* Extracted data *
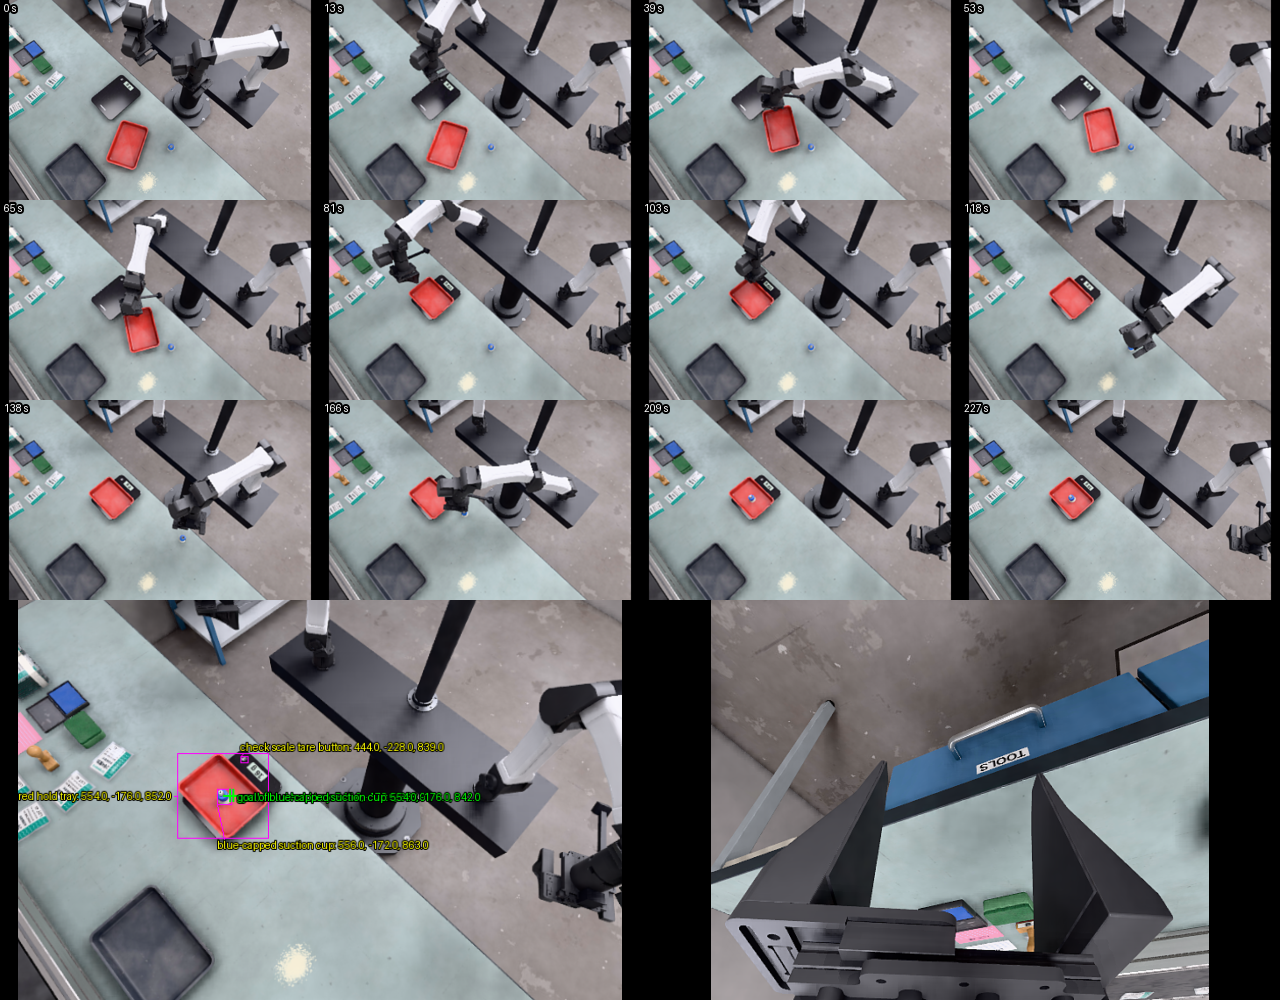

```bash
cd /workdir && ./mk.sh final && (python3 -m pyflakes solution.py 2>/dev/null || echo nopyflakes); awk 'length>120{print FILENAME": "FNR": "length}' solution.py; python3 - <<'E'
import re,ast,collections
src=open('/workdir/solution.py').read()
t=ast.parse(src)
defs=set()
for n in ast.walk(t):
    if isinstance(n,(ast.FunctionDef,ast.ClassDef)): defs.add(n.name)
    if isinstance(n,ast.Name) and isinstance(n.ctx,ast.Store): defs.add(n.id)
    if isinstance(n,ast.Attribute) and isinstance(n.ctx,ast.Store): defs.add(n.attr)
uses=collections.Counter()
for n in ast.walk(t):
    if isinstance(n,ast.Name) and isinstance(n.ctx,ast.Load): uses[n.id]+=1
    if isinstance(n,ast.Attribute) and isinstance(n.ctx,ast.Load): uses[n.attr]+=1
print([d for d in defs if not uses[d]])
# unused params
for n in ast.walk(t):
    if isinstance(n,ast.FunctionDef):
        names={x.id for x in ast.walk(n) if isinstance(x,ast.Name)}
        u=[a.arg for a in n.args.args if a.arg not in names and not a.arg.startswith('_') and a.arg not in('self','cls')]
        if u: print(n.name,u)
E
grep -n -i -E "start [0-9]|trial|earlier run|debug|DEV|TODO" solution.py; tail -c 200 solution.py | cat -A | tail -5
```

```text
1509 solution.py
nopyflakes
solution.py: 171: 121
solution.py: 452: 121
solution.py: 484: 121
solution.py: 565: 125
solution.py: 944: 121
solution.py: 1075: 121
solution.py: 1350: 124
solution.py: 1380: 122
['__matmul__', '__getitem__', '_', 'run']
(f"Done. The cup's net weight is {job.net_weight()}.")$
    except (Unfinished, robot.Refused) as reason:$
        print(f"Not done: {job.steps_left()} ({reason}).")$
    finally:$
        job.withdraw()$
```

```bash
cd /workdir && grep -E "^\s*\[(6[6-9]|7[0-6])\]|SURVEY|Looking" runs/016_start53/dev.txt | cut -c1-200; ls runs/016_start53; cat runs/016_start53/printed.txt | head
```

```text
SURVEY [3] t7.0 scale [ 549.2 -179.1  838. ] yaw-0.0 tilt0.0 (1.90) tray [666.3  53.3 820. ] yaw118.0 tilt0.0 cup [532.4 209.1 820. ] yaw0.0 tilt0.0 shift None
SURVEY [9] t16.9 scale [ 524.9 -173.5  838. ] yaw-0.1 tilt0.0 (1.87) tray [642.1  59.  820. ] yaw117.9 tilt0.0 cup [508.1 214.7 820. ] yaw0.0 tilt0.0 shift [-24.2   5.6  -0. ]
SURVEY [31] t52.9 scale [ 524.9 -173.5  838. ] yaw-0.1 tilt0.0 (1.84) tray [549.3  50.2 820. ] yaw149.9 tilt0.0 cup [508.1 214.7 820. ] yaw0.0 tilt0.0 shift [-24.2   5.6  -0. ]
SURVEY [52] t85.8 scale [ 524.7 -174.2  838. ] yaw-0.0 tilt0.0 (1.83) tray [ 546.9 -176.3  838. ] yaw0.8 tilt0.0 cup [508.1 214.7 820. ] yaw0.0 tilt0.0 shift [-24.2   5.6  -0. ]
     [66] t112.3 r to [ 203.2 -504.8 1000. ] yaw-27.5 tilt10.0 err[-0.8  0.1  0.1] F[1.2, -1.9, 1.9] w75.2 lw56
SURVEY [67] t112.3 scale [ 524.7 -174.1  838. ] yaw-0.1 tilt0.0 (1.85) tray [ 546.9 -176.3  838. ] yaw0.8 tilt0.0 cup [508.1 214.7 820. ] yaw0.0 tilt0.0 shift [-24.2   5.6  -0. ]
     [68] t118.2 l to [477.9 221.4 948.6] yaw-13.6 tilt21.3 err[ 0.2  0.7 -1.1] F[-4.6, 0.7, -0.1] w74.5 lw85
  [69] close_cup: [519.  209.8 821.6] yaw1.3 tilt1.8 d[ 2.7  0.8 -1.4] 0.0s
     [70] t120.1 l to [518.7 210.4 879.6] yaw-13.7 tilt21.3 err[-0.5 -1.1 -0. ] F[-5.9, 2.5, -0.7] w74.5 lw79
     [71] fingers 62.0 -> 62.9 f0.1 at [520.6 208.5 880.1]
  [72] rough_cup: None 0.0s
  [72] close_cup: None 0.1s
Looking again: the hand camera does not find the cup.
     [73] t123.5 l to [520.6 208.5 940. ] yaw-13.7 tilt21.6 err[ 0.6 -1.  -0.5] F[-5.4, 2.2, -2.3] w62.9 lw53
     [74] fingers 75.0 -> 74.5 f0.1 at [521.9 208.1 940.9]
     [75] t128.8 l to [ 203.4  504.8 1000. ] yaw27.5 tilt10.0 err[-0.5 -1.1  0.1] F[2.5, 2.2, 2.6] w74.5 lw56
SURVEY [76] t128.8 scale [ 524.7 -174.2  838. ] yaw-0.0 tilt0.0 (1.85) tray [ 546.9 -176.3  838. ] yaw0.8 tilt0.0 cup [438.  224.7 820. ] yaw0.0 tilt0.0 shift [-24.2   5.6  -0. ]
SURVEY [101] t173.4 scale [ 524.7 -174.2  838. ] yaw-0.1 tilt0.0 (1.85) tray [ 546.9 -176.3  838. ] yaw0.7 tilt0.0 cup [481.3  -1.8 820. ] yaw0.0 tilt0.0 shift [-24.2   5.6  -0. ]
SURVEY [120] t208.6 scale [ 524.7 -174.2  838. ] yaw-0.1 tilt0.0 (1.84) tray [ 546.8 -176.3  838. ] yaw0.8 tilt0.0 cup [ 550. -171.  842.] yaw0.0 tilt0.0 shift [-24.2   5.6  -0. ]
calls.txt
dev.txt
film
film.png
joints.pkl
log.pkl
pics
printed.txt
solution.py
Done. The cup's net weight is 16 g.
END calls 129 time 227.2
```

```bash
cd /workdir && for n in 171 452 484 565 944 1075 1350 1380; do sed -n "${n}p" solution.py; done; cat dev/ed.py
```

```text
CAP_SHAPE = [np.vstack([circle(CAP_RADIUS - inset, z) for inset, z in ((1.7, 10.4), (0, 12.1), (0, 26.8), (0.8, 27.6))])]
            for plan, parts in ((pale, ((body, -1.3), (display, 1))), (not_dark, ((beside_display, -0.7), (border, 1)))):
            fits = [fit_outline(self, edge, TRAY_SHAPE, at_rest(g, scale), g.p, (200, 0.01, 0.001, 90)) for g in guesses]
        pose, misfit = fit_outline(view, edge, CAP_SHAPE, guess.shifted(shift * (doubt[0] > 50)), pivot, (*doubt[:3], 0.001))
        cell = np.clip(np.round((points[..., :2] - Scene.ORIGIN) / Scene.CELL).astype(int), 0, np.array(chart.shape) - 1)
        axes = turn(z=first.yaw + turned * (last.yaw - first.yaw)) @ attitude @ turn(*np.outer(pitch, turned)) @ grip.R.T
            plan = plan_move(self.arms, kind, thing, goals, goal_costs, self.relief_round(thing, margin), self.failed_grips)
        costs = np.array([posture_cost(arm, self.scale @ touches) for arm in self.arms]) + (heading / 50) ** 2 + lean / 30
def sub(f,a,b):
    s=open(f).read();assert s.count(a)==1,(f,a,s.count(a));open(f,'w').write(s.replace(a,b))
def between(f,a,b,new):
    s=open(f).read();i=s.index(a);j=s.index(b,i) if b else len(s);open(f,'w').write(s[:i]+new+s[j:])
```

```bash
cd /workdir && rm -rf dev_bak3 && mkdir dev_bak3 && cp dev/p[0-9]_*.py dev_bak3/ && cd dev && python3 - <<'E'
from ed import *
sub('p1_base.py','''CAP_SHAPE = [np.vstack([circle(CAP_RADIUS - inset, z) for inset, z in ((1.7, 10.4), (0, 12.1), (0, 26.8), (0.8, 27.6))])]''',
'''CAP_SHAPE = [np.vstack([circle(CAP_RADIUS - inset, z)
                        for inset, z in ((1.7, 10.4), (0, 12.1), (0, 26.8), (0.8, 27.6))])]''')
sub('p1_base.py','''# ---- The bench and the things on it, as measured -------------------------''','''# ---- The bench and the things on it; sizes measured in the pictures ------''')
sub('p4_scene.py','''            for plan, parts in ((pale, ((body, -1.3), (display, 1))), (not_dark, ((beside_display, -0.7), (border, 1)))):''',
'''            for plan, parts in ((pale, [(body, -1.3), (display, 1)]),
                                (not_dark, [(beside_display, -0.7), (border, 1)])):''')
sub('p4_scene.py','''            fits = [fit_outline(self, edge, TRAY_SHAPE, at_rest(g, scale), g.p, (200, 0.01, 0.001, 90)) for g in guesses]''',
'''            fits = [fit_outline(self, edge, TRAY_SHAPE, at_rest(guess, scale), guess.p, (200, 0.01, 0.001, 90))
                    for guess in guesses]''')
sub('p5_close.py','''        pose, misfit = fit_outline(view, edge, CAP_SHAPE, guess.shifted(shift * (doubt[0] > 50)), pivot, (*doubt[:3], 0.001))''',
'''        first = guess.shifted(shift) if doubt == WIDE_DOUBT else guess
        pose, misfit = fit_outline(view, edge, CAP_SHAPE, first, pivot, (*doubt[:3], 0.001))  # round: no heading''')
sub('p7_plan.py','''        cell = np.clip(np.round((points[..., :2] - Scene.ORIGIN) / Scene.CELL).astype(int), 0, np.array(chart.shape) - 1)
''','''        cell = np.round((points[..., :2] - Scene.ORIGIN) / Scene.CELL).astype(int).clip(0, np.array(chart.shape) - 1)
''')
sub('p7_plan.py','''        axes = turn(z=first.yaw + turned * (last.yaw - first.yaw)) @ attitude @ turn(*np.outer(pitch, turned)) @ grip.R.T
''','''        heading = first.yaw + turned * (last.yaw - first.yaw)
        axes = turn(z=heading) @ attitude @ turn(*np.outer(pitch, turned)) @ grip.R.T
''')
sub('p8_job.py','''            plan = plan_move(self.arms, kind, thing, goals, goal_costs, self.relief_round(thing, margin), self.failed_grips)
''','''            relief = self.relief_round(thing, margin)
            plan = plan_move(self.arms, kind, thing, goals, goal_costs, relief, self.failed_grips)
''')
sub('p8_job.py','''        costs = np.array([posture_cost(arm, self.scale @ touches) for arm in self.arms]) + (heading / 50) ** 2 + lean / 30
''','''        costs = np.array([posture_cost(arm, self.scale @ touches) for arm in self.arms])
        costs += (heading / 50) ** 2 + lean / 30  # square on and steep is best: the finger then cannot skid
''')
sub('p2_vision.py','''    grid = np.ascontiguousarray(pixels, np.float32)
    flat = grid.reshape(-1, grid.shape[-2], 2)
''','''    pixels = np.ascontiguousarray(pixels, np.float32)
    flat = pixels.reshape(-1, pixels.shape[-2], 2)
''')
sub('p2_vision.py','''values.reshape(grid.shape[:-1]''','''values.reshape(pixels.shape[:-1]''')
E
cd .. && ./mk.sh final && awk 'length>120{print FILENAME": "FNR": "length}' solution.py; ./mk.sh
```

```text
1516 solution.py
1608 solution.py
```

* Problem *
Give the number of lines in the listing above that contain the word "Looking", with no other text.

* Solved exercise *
2